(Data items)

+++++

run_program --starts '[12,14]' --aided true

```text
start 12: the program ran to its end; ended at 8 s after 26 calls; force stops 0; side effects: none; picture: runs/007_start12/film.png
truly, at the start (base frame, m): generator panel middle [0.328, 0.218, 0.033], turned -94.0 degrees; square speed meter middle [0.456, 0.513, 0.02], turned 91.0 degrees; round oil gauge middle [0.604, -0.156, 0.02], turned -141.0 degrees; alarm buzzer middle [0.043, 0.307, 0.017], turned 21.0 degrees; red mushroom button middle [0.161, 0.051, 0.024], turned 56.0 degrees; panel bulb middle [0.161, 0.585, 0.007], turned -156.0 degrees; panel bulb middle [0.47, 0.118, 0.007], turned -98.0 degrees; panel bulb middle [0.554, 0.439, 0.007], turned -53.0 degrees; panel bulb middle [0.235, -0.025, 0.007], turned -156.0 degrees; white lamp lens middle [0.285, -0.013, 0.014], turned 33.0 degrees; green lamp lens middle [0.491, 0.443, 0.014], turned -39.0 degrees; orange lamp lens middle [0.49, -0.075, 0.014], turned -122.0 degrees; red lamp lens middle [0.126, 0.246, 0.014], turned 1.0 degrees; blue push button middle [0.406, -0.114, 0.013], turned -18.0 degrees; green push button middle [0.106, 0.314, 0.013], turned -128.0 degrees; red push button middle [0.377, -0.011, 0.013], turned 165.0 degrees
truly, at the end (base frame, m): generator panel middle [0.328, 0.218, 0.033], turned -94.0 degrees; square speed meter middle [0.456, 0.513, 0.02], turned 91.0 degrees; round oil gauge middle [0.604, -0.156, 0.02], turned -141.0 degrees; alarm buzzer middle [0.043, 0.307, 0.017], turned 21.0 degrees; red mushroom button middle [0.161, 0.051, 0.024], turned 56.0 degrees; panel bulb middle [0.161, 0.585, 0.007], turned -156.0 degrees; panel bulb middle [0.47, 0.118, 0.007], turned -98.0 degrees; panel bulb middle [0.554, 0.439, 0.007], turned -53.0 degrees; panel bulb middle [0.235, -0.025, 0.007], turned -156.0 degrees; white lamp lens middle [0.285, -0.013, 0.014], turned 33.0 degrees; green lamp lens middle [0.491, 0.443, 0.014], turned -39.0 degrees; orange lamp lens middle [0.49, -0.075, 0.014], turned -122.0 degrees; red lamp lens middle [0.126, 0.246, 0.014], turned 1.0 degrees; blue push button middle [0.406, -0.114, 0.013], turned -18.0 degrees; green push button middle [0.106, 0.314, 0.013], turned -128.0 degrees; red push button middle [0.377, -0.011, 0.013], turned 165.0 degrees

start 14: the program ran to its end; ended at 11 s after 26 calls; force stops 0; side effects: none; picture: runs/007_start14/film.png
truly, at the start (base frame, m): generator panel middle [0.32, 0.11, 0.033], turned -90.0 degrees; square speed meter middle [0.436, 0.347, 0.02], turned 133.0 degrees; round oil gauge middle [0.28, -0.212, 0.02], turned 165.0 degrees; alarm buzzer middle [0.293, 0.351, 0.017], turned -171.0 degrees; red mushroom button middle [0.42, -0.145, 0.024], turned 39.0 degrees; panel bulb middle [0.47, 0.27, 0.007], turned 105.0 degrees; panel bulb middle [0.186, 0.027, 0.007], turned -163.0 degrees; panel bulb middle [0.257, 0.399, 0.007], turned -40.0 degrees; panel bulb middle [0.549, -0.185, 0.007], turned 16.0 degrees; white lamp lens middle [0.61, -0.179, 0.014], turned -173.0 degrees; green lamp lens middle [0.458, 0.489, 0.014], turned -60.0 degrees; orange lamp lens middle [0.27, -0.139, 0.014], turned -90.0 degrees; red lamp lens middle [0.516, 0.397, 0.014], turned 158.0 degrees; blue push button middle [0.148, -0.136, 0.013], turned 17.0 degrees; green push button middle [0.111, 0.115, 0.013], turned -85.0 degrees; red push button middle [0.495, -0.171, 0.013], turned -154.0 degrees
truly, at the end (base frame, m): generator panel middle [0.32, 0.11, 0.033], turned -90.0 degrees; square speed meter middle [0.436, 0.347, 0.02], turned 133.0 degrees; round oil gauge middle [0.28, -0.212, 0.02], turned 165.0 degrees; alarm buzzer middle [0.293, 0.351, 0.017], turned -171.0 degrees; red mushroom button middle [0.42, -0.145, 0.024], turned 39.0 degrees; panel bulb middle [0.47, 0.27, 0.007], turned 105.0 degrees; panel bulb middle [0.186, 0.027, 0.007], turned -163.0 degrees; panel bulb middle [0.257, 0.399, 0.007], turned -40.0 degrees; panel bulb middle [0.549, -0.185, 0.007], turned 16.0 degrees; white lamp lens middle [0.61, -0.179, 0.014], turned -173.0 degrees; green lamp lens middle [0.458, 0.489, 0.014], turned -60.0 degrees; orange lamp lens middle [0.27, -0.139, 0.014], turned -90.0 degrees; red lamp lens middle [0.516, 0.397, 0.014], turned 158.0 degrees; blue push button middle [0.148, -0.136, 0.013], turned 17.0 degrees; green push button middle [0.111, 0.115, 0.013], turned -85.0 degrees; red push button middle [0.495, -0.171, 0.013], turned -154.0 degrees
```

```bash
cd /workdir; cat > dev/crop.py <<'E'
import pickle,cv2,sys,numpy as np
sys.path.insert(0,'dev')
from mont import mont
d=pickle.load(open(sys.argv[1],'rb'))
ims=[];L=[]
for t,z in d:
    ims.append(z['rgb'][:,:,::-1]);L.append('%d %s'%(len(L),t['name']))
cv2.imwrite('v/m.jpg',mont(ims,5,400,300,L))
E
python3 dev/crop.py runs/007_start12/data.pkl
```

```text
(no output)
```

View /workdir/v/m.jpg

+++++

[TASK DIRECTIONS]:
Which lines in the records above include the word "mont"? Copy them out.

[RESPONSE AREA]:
from mont import mont
cv2.imwrite('v/m.jpg',mont(ims,5,400,300,L))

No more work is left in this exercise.